Telephone operator Cellcom Israel Ltd said it posted a forecast-beating rise in second-quarter net profit as an increase in content and value-added services offset a decline in roaming revenue from tourism.

Cellcom, Israel's biggest cell phone operator, posted a 15 percent rise in net profit from the previous year and continued to expand its market share, solidifying its position as Israel's biggest cell phone operator.

A 31 percent increase in revenue from content and value-added services, such as text messaging, helped Cellcom totally offset a decline in roaming revenue from inbound and outbound tourism, the company said on Monday.

The results were also helped by its new domestic landline services, which Israel's mobile phone companies are expanding in to due to mobile penetration rates of well above 100 percent, it said.

Cellcom competes with Partner Communications, the country's second largest mobile operator, and Pelephone, the third largest operator, which is owned by Bezeq Israel Telecom.

All three companies have made non-binding bids for MIRS, a smaller operator owned by U.S. company Motorola.

The results show that Cellcom continues to gain market share on Partner despite the latter's relatively good second quarter results, Deutsche Bank analyst Richard Gussow wrote in a client note.

Partner, which operates under the Orange brand name, last week posted a 2.1 percent rise in net profit and lower revenue. Pelephone recorded a 29 percent rise in profit.
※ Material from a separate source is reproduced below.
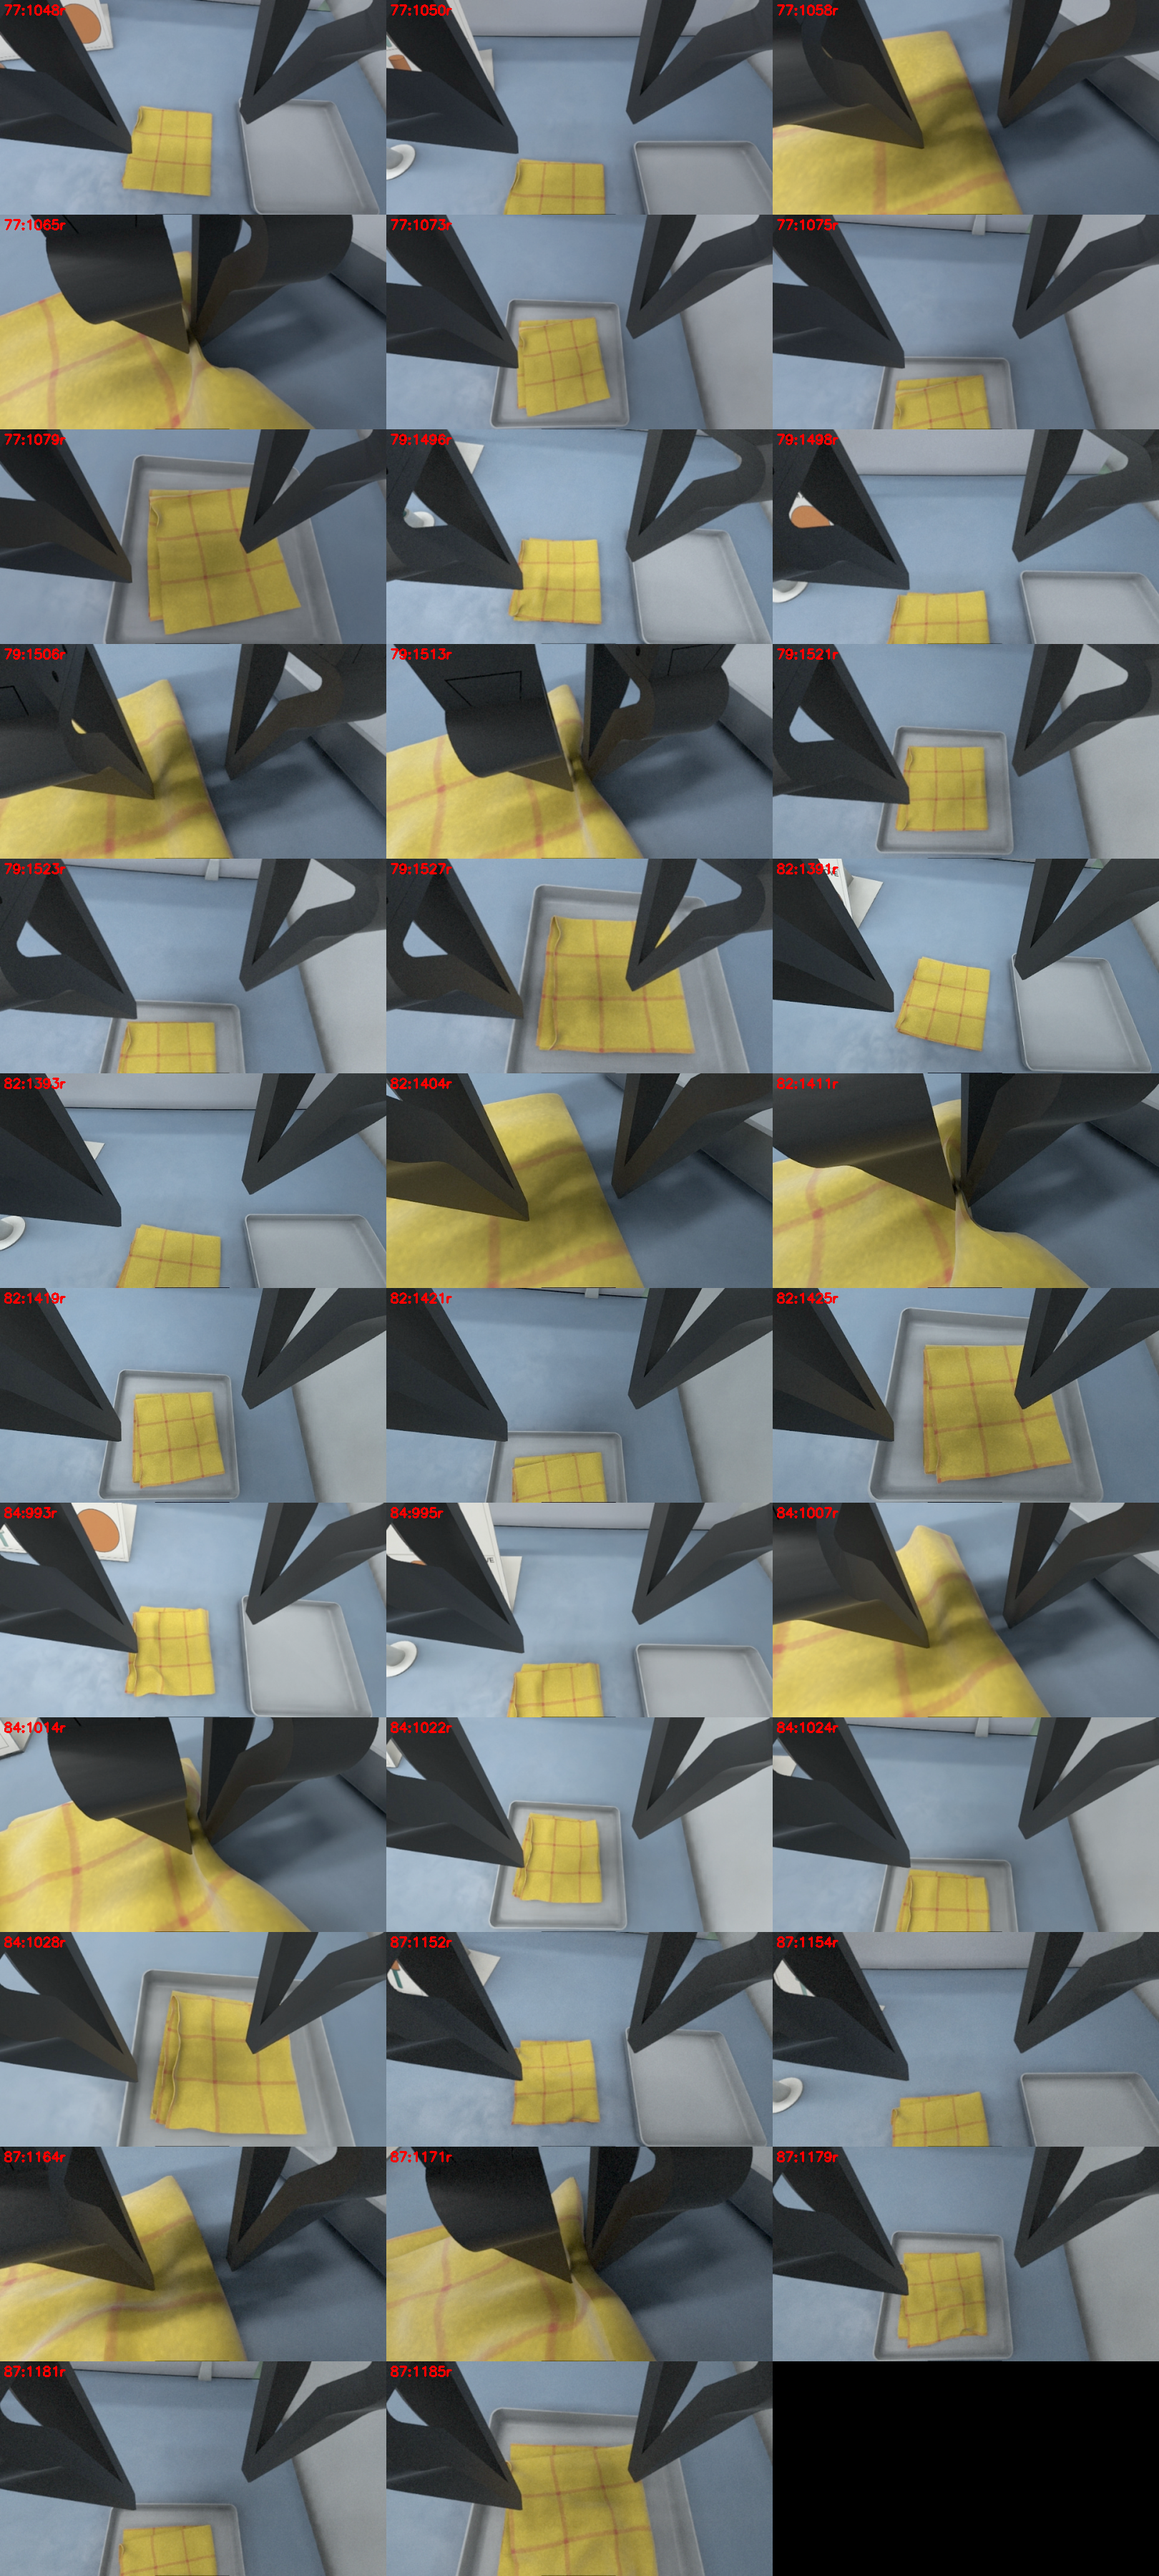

Cellcom said its second-quarter net profit rose to 277 million shekels ($71 million), or 2.82 shekels per share, compared with a 272.1 million shekel mean estimate in a Reuters poll and 241 million shekels, or 2.35 shekels a share, a year earlier.

Cellcom shares were down 1.8 percent in afternoon trade, compared with a 2.3 percent drop on the broader Tel Aviv bourse.

Overall revenue for the quarter rose by 0.5 percent to 1.608 billion shekels, compared with a mean estimate of 1.59 billion in the Reuters poll.

Cellcom said the results were also boosted by efficiency measures that cut expenses and the addition of 20,000 new subscribers in the quarter. Its subscriber base reached 3.228 million by the end of June, ahead of Partner's 2.944 million and Pelephone's 2.694 million.

Israel's population is currently about 7.2 million.

Excluding interest, taxes, depreciation and amortisation (EBITDA) stood at 637 million, up 3 percent from a year earlier.

The company announced a dividend of 3.05 shekels per share, or a total of 300 million shekels, for the quarter to be paid on Sept. 14, compared with 2.76 shekels paid in the second quarter of 2008.